The Logical Extreme of the 'American System'
Some time back I penned an article for these pages on the Occupy Wall Street movement which found a fair bit of popular appeal with conservatives. The reason for the convivial attitude among many of our readers was that it criticized the protesters’ lack of focus and their poor target selection for their complaints. Unfortunately, some observers took this as a de facto endorsement of Herman Cain’s oft cited admonition to the hippies in the streets in which he suggested they take their protest to the White House. This is also an incorrect course of action.

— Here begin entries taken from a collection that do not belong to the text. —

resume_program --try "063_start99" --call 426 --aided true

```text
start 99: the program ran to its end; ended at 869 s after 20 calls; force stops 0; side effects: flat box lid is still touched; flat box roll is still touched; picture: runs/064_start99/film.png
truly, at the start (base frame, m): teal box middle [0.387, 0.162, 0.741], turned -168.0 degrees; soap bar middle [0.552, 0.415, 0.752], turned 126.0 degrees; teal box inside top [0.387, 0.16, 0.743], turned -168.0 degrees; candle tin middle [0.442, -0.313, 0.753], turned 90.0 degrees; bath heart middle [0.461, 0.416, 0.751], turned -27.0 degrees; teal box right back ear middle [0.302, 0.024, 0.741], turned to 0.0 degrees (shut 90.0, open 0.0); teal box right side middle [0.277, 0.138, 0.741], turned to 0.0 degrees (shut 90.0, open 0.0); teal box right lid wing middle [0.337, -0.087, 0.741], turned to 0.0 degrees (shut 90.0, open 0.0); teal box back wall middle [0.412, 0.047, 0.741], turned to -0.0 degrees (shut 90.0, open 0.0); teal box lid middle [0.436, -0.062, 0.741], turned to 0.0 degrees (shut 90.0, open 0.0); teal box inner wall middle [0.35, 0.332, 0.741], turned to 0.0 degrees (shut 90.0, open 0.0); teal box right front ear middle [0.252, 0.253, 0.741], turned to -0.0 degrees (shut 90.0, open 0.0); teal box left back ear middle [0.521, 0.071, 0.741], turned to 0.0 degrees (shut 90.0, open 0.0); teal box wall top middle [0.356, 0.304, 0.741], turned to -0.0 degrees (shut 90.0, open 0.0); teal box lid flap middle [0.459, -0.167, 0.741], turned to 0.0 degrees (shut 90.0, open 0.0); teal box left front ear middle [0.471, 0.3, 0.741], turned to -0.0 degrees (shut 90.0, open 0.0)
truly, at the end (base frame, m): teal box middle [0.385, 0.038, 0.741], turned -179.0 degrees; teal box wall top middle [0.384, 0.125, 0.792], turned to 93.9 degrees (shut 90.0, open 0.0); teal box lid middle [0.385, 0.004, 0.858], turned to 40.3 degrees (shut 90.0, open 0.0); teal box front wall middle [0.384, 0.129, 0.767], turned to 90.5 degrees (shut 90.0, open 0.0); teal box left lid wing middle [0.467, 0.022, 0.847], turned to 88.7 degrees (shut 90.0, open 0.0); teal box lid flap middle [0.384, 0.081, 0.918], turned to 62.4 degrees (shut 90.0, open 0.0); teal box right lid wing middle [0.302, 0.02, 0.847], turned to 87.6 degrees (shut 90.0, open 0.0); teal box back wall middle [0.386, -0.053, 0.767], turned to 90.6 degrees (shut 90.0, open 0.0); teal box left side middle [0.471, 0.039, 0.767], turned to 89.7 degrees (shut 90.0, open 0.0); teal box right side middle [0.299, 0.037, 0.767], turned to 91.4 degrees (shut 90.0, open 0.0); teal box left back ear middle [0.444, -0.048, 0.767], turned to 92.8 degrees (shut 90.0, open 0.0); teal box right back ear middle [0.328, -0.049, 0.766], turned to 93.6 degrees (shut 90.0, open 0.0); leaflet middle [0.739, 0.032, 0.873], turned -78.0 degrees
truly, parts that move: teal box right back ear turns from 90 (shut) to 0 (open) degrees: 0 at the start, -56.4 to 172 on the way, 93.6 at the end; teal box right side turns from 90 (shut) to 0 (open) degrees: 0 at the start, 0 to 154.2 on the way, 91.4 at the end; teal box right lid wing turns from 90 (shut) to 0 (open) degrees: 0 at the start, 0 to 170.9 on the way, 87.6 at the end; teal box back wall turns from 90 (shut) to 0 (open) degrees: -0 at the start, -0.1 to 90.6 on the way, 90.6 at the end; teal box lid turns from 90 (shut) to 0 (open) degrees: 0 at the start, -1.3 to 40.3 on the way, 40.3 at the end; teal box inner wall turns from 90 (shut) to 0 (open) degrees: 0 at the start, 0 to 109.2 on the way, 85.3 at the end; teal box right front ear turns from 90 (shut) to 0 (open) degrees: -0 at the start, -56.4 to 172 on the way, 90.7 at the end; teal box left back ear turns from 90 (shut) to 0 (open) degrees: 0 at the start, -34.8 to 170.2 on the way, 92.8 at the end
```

It is true, at least to a limited extent, that problems involving perceived abusive -- yet legal -- behavior by financial institutions can be connected to questions of regulatory policy in Washington. But even if there were some magical panacea to be found, one would certainly need to be protesting Congress every bit as much as the president. Yet such thinking leads us to falsely conclude that we could cure these perceived ills though the simple act of replacing one person in the federal government -- or 535 of them for that matter.
The point I had tried -- and failed -- to make in the original essay was that the litany of complaints brought forth by the self-identified 99% are not being caused by some enigmatic Star Chamber of Wall Street barons, nor even by the obvious and rampant incompetence of our elected representatives. The conditions they are observing and railing against are the larger, long-term results of a system which is operating precisely the way it was designed, but taken to its illogical extreme, helpfully aided by the fundamental ambitions and nature of mankind.
I was reminded of this when I read an article by Doug Mataconis detailing the sins of Jon Corzine and the recent collapse of the MF Global investment firm. It serves as a perfect, microcosmic example of precisely what I’m driving at. He writes:
If nothing else, a story like this demonstrates one area where there’s possible unity between the Occupy Wall Street crowd and their critics. The kind of incestuous relationship between business and government that Corzine’s lobbying, indeed his entire career, represents is something the left and right ought to be able to agree is bad for the country, and for the economy. Corzine also stands as proof that crony capitalism is not solely a Republican phenomenon (although one would have thought that the case of Chris Dodd would have established that definitively), it’s a universal problem related to businessmen who see the ever expanding government as a tool to advance their business interests, and politicians willing to sell themselves.
What Mataconis identifies is, yet again, not the genesis of the problem, but rather a very high profile symptom of it. Corzine is a man who shifted fluidly between the two pillars of our American system -- free market capitalism and a representative democratic republic -- eventually infecting the government side from the private sector.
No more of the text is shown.